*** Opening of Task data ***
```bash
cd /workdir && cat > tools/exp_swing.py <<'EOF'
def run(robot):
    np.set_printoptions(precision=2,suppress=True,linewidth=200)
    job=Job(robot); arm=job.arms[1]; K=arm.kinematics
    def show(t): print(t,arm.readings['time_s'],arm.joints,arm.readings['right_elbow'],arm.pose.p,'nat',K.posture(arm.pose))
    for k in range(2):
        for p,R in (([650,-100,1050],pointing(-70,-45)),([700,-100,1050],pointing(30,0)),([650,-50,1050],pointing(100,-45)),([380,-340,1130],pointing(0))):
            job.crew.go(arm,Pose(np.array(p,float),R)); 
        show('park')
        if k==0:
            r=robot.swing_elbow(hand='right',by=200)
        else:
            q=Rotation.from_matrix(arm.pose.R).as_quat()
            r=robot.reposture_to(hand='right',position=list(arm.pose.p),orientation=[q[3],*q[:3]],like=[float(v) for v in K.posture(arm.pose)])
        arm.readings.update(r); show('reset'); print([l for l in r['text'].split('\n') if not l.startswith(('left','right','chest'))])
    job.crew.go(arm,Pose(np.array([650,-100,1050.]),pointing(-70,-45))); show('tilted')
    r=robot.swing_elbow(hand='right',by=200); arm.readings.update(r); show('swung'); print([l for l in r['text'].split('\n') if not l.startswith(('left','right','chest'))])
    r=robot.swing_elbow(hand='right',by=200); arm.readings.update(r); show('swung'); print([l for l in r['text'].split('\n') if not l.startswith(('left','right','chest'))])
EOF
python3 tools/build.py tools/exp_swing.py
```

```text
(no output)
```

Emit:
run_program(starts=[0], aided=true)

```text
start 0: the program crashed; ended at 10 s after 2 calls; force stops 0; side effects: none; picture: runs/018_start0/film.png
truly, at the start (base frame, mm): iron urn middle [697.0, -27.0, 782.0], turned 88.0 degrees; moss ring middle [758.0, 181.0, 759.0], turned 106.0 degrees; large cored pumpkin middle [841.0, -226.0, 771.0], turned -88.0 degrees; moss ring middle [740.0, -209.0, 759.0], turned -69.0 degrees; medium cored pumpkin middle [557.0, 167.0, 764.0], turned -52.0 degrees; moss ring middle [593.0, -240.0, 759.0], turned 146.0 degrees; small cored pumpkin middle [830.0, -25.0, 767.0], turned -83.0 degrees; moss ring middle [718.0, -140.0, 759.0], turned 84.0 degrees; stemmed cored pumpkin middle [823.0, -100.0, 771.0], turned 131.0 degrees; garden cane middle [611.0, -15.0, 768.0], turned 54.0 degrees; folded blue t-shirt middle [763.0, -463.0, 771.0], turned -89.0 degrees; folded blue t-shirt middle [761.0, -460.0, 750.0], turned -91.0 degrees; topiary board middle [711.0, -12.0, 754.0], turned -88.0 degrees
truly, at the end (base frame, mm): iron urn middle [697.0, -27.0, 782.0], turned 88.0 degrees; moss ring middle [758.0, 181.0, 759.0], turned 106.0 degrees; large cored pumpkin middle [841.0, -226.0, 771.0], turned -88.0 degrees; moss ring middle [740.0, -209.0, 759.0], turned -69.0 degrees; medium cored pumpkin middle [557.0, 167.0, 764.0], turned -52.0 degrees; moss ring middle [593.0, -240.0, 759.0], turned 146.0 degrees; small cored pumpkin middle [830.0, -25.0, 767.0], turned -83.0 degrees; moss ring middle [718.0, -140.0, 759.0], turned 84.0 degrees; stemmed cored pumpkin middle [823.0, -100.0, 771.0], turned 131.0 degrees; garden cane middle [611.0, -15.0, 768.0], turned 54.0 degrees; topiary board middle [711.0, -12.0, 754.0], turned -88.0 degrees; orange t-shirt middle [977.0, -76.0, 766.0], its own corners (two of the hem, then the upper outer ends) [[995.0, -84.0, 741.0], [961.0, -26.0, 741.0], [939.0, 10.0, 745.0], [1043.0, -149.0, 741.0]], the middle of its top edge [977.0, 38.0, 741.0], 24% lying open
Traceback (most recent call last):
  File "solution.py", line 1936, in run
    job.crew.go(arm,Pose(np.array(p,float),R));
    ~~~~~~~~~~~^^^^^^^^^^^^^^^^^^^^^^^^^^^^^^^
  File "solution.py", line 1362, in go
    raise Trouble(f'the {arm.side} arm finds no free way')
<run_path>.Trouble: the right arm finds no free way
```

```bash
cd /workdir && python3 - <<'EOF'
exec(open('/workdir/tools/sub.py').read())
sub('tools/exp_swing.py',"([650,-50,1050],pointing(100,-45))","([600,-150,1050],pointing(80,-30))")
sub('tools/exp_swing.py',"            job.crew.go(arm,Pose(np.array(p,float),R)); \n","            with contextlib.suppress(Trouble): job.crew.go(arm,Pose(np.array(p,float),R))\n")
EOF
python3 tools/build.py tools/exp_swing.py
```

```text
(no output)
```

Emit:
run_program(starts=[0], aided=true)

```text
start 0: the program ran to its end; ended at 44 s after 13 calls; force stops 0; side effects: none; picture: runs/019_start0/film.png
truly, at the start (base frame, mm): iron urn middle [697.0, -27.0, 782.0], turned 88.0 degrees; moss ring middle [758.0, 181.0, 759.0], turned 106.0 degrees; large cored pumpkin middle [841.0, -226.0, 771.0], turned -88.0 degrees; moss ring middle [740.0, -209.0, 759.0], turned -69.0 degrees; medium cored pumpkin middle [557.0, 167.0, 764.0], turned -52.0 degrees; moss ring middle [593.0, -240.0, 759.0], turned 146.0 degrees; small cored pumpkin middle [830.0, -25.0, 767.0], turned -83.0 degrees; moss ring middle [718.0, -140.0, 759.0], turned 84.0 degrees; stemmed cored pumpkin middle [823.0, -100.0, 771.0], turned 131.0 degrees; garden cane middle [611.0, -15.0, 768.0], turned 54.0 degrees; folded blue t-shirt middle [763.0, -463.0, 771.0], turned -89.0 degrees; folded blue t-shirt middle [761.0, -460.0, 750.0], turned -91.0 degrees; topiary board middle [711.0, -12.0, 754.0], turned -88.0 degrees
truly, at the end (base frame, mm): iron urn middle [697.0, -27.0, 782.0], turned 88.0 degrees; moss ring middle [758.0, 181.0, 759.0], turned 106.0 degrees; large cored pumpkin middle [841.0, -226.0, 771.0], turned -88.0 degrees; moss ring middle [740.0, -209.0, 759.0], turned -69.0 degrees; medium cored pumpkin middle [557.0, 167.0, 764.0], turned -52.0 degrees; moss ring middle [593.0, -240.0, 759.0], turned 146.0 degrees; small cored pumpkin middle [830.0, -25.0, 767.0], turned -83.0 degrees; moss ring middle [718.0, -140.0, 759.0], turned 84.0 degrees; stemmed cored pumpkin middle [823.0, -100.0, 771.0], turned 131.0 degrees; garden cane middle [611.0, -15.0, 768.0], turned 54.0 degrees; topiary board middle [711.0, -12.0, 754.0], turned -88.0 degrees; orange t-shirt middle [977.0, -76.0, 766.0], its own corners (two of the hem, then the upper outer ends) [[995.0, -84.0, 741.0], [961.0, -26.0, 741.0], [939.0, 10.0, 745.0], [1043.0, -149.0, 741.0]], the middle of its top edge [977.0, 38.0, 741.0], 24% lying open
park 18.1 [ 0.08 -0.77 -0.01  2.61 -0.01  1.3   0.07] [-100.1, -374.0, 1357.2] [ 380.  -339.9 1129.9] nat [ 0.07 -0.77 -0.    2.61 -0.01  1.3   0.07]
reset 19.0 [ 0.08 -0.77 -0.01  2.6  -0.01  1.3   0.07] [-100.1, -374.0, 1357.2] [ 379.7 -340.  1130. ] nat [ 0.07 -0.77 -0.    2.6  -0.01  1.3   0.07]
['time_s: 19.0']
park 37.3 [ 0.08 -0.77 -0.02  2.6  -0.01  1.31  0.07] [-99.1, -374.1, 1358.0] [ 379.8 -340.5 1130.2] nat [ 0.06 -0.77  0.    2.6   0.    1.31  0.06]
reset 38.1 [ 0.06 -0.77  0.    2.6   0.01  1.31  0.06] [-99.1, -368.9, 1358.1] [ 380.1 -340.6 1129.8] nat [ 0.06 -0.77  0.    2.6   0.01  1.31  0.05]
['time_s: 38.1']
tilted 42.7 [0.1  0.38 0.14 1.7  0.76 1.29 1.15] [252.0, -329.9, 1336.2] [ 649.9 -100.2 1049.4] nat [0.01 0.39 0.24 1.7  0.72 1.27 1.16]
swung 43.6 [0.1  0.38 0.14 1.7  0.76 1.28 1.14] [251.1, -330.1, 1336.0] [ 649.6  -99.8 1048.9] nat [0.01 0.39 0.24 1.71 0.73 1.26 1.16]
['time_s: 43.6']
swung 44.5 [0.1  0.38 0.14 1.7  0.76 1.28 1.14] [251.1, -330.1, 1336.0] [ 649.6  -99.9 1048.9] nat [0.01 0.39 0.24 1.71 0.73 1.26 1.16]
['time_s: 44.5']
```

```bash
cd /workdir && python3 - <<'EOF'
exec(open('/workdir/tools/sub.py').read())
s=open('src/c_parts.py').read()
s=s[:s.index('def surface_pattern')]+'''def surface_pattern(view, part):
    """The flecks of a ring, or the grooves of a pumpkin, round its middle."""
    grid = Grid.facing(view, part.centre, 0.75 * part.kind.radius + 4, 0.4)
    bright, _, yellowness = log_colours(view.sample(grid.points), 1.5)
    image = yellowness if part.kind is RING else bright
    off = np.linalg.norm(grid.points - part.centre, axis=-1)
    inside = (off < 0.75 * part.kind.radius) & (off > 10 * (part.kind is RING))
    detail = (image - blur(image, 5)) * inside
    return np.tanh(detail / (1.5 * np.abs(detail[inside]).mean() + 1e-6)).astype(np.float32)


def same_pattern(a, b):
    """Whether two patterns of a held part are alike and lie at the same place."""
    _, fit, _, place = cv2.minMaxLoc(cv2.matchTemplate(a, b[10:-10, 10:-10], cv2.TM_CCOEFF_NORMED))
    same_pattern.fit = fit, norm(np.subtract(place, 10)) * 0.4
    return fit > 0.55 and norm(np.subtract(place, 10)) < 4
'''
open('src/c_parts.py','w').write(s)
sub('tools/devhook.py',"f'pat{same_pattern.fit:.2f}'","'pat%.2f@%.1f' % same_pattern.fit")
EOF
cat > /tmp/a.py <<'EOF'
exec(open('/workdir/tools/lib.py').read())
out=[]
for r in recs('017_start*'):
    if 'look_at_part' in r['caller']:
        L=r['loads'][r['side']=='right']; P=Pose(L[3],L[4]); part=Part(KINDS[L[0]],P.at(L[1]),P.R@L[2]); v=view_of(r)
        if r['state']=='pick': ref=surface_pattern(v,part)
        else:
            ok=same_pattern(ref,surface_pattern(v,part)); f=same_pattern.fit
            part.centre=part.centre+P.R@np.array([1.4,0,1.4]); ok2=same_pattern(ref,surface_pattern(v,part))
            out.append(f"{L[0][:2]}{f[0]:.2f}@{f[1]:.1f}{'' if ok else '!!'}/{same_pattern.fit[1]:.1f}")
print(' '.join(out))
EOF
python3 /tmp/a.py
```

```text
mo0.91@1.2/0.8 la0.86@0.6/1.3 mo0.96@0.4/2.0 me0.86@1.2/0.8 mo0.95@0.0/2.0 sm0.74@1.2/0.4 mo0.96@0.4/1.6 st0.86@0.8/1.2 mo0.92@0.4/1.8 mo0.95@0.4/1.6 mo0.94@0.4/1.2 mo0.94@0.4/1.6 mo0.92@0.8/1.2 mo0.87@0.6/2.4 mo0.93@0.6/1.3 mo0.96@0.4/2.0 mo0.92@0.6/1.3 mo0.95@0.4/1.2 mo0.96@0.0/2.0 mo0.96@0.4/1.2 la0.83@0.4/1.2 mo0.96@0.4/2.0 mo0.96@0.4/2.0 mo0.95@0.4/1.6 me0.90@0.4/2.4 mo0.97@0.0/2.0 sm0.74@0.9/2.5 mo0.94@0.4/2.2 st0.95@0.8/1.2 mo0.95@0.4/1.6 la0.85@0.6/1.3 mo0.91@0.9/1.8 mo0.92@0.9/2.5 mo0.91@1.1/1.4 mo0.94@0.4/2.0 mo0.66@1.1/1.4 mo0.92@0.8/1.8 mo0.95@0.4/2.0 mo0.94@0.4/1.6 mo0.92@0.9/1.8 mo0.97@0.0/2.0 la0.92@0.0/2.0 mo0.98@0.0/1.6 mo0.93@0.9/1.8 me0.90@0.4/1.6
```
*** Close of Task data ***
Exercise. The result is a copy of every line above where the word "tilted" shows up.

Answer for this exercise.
    job.crew.go(arm,Pose(np.array([650,-100,1050.]),pointing(-70,-45))); show('tilted')
tilted 42.7 [0.1  0.38 0.14 1.7  0.76 1.29 1.15] [252.0, -329.9, 1336.2] [ 649.9 -100.2 1049.4] nat [0.01 0.39 0.24 1.7  0.72 1.27 1.16]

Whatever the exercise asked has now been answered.